Not entirely. I'd argue one of the bigger gripes in this article is Slack's inadequate search feature. That being said, I've had good experiences with Slack's search in my use after 2020. MSFT Team's search on the other hand is abominable.
Search is meaningless when the storage is so expensive. We can't afford to maintain logs more than a year. I'd give anything to be able to walk back through conversations 2-3 years ago, but it's simply too expensive for the org.
You know what I really want for collaborating on projects and such right now? Google Wave (but obviously executed better than it was back in 2009). I want the integration of synchronous and asynchronous in one application - because I do actually need both Slack-style and email-style communication for different things.
When I get enough sway to do so (new team, new company, somewhere to try a new process without killing productivity) I’d like to give Discourse a try for discussion. It’s got both forum-like and chat-like features.
Ironically enough slack is organizational memory where I work. We have an insane retention policy where emails are auto deleted after 60 days. It’s nuts - just when you need that sent email, you realize it’s gone. Yet slack is not subject to that policy… so I always know I can just search there for what I need.
A lot of the complaints in the article have to do with the near-synchronous nature of the communication. It undermines focus and prevents deep thought.
What happens in a company that has normalized this kind of always-availability when an employee decides to regularly not respond within 5 minutes?
Seems to me a lot of these problems are more down to company policy. For instance, depending on Slack for documentation is not the fault of the tool, this could easily be remedied by insisting that people document the results of discussions in a reliable place.
If it were open source and self hostable, could you convince people to make emails, internal documentation, slack etc. be the training data for an LLM to make an omnipotent organizational guru who can participate in planning sessions, help onboard people, etc?
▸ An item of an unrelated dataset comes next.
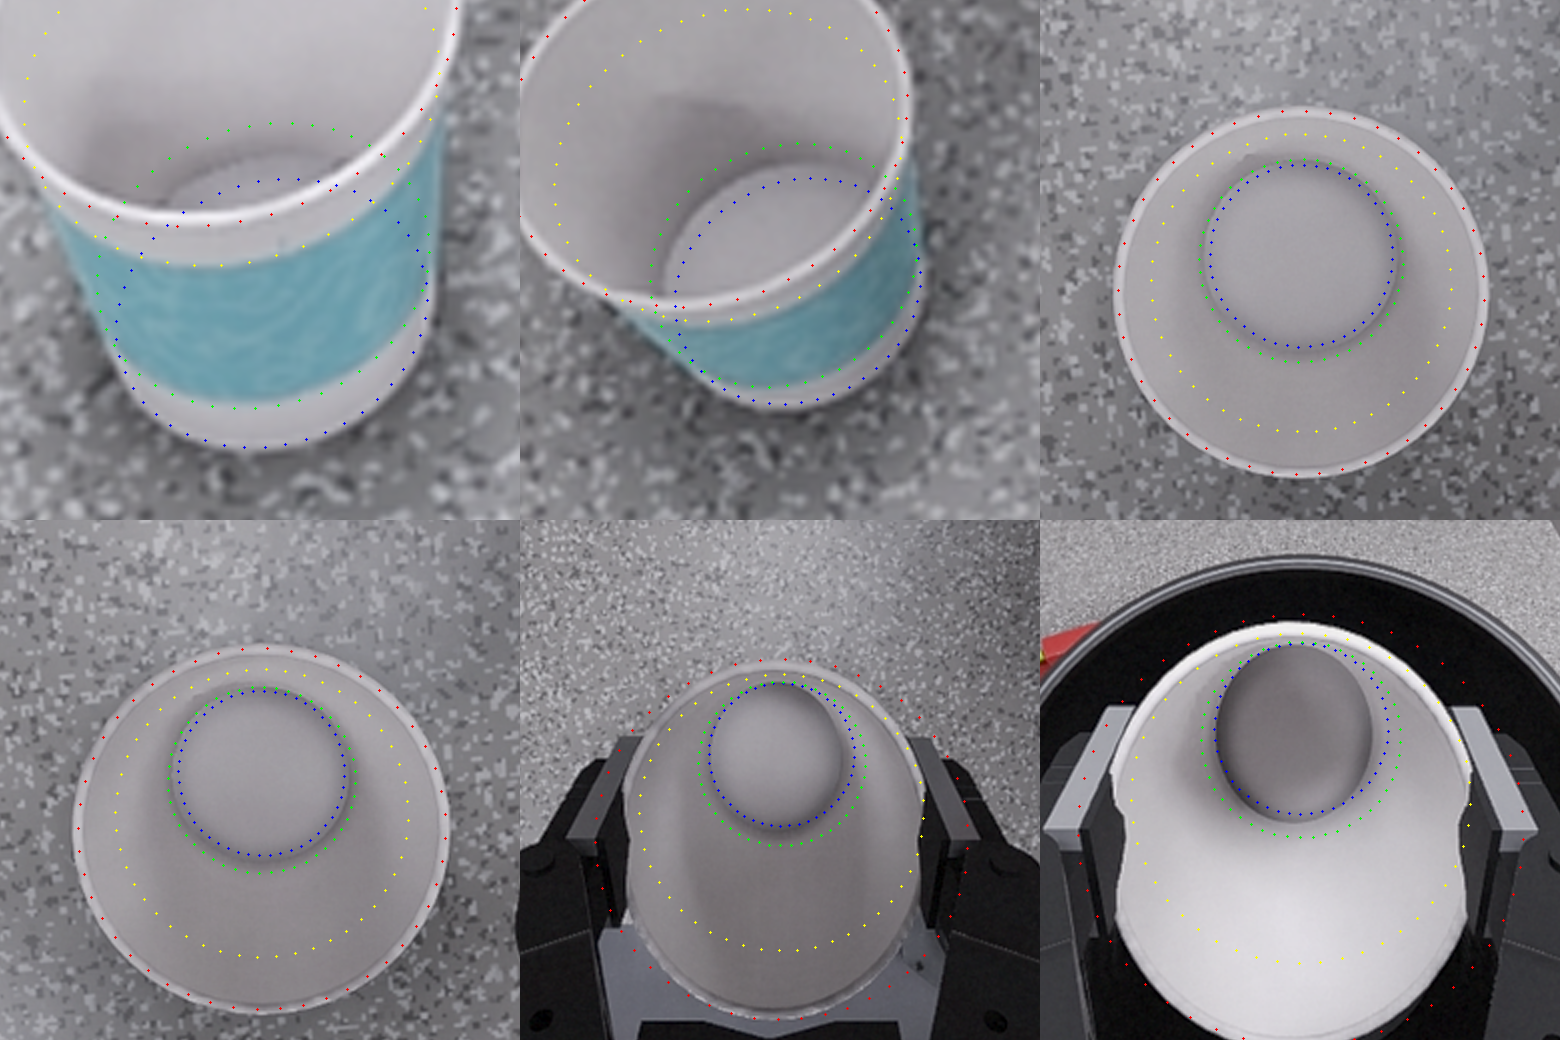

Back at my last position we used slack almost like a notes application. I still like it a bit better than confluence. Documentation, sure, think. Slow down. But notes need to be immediate or they won't get captured at all. There slack excelled.
Problem at my work is that we have data retention policies on Slack. So we treat it as a great source of info, but then messages simply expire after long enough.. still need documentation as well
I haven't seen it happen well, but I'd like to think retention policies, especially somewhat tight ones, could encourage folks to move durable information elsewhere. If you know this explanation is going to be removed in a month or a few months, you know to polish it up somewhere else.
Most stuff in slack should be ephemeral enough to not need that process, but I know that in reality that process never actually happens because the one that needs to move it doesn't have any incentive to do so, and it being deleted doesn't really harm them either.
Its all fun and games until some doofus posts a password in Slack and now your security team demands 30 days retention and you can't use Slack to search for anything any more.
If a doofus posts a password, the doofus gets to run the password rotation runbook for that service, done. If the runbook is too long, a PR to automate it is a great alternative.
In one particularly unfortunate case I can recall, the same engineer, having been thoroughly tired out by the lengthy and stressful (production-critical) rotation procedure, then pasted the new password again when announcing the rotation's completion. But it never happened after that. :-)
It seems like most of the article complaints are cultural, more than they are about the platform itself. Obviously it's still early days for my usage, but strictly evaluating the tool itself, it seems pretty solid. Definitely better than "unnamed but awful FAANG-specific tool".